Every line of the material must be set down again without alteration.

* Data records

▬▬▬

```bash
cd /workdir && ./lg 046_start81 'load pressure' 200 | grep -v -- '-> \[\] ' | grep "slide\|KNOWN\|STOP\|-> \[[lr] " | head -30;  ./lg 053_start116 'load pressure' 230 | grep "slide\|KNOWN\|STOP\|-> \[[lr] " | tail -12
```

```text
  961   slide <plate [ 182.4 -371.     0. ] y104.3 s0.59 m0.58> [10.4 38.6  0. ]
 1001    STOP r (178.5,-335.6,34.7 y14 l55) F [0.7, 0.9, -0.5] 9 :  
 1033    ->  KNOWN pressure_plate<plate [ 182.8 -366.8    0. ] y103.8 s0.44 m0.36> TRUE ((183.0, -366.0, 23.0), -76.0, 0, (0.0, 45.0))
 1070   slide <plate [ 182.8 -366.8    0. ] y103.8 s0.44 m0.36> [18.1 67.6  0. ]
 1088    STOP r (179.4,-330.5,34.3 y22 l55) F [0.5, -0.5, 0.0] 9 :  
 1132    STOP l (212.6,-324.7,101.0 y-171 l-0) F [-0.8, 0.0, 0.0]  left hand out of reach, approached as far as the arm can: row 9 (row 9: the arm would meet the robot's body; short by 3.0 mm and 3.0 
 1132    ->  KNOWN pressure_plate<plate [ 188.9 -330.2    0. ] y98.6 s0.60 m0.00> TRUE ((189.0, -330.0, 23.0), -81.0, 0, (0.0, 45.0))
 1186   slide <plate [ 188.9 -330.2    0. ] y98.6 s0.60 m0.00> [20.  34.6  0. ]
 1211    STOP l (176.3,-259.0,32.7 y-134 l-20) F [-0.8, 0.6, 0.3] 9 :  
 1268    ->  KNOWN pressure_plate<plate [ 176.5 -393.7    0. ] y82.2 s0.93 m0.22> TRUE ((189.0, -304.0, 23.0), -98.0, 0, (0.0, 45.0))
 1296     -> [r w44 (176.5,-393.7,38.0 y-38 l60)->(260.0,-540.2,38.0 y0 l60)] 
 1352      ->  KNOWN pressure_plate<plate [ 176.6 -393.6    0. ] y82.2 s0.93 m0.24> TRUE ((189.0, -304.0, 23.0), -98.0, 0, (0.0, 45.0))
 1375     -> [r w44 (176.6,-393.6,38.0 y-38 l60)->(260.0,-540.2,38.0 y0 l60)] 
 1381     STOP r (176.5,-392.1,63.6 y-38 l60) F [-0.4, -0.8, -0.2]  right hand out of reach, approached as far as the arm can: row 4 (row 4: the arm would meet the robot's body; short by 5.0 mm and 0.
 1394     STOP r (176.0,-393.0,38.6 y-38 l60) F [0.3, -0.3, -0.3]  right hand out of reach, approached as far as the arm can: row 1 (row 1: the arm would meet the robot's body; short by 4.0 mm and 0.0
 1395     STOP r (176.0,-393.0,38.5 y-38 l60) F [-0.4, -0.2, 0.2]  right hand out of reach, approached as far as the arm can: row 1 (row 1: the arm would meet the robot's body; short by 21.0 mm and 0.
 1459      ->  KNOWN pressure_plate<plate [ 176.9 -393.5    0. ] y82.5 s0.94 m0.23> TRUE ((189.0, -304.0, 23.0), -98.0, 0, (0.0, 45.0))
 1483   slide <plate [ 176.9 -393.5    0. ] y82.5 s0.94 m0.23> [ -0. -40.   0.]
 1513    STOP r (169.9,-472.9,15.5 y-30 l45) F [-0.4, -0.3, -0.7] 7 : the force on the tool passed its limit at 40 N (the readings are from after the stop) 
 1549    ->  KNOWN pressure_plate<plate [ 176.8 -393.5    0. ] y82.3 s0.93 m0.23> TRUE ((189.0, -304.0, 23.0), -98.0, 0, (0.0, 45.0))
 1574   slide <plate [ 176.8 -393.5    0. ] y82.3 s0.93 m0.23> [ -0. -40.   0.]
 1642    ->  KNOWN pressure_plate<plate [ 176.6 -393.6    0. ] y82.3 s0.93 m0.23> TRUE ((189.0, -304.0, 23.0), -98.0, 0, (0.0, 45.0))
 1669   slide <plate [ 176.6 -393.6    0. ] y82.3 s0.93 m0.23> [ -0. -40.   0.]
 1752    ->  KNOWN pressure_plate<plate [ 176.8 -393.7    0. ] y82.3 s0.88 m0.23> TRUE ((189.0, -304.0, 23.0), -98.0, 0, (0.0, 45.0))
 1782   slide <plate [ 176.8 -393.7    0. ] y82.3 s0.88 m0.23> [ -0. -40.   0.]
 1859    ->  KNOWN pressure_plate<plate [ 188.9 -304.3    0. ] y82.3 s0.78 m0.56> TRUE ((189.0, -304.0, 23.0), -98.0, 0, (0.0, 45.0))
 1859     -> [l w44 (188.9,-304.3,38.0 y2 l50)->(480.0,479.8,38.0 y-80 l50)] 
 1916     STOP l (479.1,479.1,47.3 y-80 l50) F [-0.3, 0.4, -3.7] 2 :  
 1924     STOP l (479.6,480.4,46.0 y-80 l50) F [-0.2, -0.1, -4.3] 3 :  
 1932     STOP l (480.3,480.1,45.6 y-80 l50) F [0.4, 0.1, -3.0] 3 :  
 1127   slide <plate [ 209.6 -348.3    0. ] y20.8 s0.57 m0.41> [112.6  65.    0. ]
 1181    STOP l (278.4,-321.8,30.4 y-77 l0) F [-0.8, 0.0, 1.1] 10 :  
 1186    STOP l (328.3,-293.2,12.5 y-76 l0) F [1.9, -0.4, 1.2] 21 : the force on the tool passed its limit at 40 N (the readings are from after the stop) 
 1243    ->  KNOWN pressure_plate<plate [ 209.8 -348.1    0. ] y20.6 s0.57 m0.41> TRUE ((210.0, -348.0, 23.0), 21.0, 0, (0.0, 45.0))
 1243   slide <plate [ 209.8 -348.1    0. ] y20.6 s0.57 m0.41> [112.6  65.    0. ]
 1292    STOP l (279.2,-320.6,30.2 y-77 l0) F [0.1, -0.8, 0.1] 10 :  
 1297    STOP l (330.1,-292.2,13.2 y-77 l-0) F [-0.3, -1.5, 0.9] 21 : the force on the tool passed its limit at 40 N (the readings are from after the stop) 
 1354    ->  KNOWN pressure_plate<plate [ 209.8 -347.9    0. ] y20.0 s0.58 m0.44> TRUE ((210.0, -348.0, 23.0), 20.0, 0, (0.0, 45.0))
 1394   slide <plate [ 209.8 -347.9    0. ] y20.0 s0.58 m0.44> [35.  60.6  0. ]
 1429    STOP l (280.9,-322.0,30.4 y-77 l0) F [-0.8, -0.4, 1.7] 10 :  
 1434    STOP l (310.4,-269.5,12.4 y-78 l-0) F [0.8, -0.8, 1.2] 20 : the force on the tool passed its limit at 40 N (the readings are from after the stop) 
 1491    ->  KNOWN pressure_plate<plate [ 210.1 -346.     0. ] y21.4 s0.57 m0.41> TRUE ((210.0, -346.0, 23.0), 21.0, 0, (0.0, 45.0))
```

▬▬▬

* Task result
```bash
cd /workdir && ./lg 046_start81 'load pressure' 200 | grep -v -- '-> \[\] ' | grep "slide\|KNOWN\|STOP\|-> \[[lr] " | head -30;  ./lg 053_start116 'load pressure' 230 | grep "slide\|KNOWN\|STOP\|-> \[[lr] " | tail -12
```

```text
  961   slide <plate [ 182.4 -371.     0. ] y104.3 s0.59 m0.58> [10.4 38.6  0. ]
 1001    STOP r (178.5,-335.6,34.7 y14 l55) F [0.7, 0.9, -0.5] 9 :  
 1033    ->  KNOWN pressure_plate<plate [ 182.8 -366.8    0. ] y103.8 s0.44 m0.36> TRUE ((183.0, -366.0, 23.0), -76.0, 0, (0.0, 45.0))
 1070   slide <plate [ 182.8 -366.8    0. ] y103.8 s0.44 m0.36> [18.1 67.6  0. ]
 1088    STOP r (179.4,-330.5,34.3 y22 l55) F [0.5, -0.5, 0.0] 9 :  
 1132    STOP l (212.6,-324.7,101.0 y-171 l-0) F [-0.8, 0.0, 0.0]  left hand out of reach, approached as far as the arm can: row 9 (row 9: the arm would meet the robot's body; short by 3.0 mm and 3.0 
 1132    ->  KNOWN pressure_plate<plate [ 188.9 -330.2    0. ] y98.6 s0.60 m0.00> TRUE ((189.0, -330.0, 23.0), -81.0, 0, (0.0, 45.0))
 1186   slide <plate [ 188.9 -330.2    0. ] y98.6 s0.60 m0.00> [20.  34.6  0. ]
 1211    STOP l (176.3,-259.0,32.7 y-134 l-20) F [-0.8, 0.6, 0.3] 9 :  
 1268    ->  KNOWN pressure_plate<plate [ 176.5 -393.7    0. ] y82.2 s0.93 m0.22> TRUE ((189.0, -304.0, 23.0), -98.0, 0, (0.0, 45.0))
 1296     -> [r w44 (176.5,-393.7,38.0 y-38 l60)->(260.0,-540.2,38.0 y0 l60)] 
 1352      ->  KNOWN pressure_plate<plate [ 176.6 -393.6    0. ] y82.2 s0.93 m0.24> TRUE ((189.0, -304.0, 23.0), -98.0, 0, (0.0, 45.0))
 1375     -> [r w44 (176.6,-393.6,38.0 y-38 l60)->(260.0,-540.2,38.0 y0 l60)] 
 1381     STOP r (176.5,-392.1,63.6 y-38 l60) F [-0.4, -0.8, -0.2]  right hand out of reach, approached as far as the arm can: row 4 (row 4: the arm would meet the robot's body; short by 5.0 mm and 0.
 1394     STOP r (176.0,-393.0,38.6 y-38 l60) F [0.3, -0.3, -0.3]  right hand out of reach, approached as far as the arm can: row 1 (row 1: the arm would meet the robot's body; short by 4.0 mm and 0.0
 1395     STOP r (176.0,-393.0,38.5 y-38 l60) F [-0.4, -0.2, 0.2]  right hand out of reach, approached as far as the arm can: row 1 (row 1: the arm would meet the robot's body; short by 21.0 mm and 0.
 1459      ->  KNOWN pressure_plate<plate [ 176.9 -393.5    0. ] y82.5 s0.94 m0.23> TRUE ((189.0, -304.0, 23.0), -98.0, 0, (0.0, 45.0))
 1483   slide <plate [ 176.9 -393.5    0. ] y82.5 s0.94 m0.23> [ -0. -40.   0.]
 1513    STOP r (169.9,-472.9,15.5 y-30 l45) F [-0.4, -0.3, -0.7] 7 : the force on the tool passed its limit at 40 N (the readings are from after the stop) 
 1549    ->  KNOWN pressure_plate<plate [ 176.8 -393.5    0. ] y82.3 s0.93 m0.23> TRUE ((189.0, -304.0, 23.0), -98.0, 0, (0.0, 45.0))
 1574   slide <plate [ 176.8 -393.5    0. ] y82.3 s0.93 m0.23> [ -0. -40.   0.]
 1642    ->  KNOWN pressure_plate<plate [ 176.6 -393.6    0. ] y82.3 s0.93 m0.23> TRUE ((189.0, -304.0, 23.0), -98.0, 0, (0.0, 45.0))
 1669   slide <plate [ 176.6 -393.6    0. ] y82.3 s0.93 m0.23> [ -0. -40.   0.]
 1752    ->  KNOWN pressure_plate<plate [ 176.8 -393.7    0. ] y82.3 s0.88 m0.23> TRUE ((189.0, -304.0, 23.0), -98.0, 0, (0.0, 45.0))
 1782   slide <plate [ 176.8 -393.7    0. ] y82.3 s0.88 m0.23> [ -0. -40.   0.]
 1859    ->  KNOWN pressure_plate<plate [ 188.9 -304.3    0. ] y82.3 s0.78 m0.56> TRUE ((189.0, -304.0, 23.0), -98.0, 0, (0.0, 45.0))
 1859     -> [l w44 (188.9,-304.3,38.0 y2 l50)->(480.0,479.8,38.0 y-80 l50)] 
 1916     STOP l (479.1,479.1,47.3 y-80 l50) F [-0.3, 0.4, -3.7] 2 :  
 1924     STOP l (479.6,480.4,46.0 y-80 l50) F [-0.2, -0.1, -4.3] 3 :  
 1932     STOP l (480.3,480.1,45.6 y-80 l50) F [0.4, 0.1, -3.0] 3 :  
 1127   slide <plate [ 209.6 -348.3    0. ] y20.8 s0.57 m0.41> [112.6  65.    0. ]
 1181    STOP l (278.4,-321.8,30.4 y-77 l0) F [-0.8, 0.0, 1.1] 10 :  
 1186    STOP l (328.3,-293.2,12.5 y-76 l0) F [1.9, -0.4, 1.2] 21 : the force on the tool passed its limit at 40 N (the readings are from after the stop) 
 1243    ->  KNOWN pressure_plate<plate [ 209.8 -348.1    0. ] y20.6 s0.57 m0.41> TRUE ((210.0, -348.0, 23.0), 21.0, 0, (0.0, 45.0))
 1243   slide <plate [ 209.8 -348.1    0. ] y20.6 s0.57 m0.41> [112.6  65.    0. ]
 1292    STOP l (279.2,-320.6,30.2 y-77 l0) F [0.1, -0.8, 0.1] 10 :  
 1297    STOP l (330.1,-292.2,13.2 y-77 l-0) F [-0.3, -1.5, 0.9] 21 : the force on the tool passed its limit at 40 N (the readings are from after the stop) 
 1354    ->  KNOWN pressure_plate<plate [ 209.8 -347.9    0. ] y20.0 s0.58 m0.44> TRUE ((210.0, -348.0, 23.0), 20.0, 0, (0.0, 45.0))
 1394   slide <plate [ 209.8 -347.9    0. ] y20.0 s0.58 m0.44> [35.  60.6  0. ]
 1429    STOP l (280.9,-322.0,30.4 y-77 l0) F [-0.8, -0.4, 1.7] 10 :  
 1434    STOP l (310.4,-269.5,12.4 y-78 l-0) F [0.8, -0.8, 1.2] 20 : the force on the tool passed its limit at 40 N (the readings are from after the stop) 
 1491    ->  KNOWN pressure_plate<plate [ 210.1 -346.     0. ] y21.4 s0.57 m0.41> TRUE ((210.0, -346.0, 23.0), 21.0, 0, (0.0, 45.0))
```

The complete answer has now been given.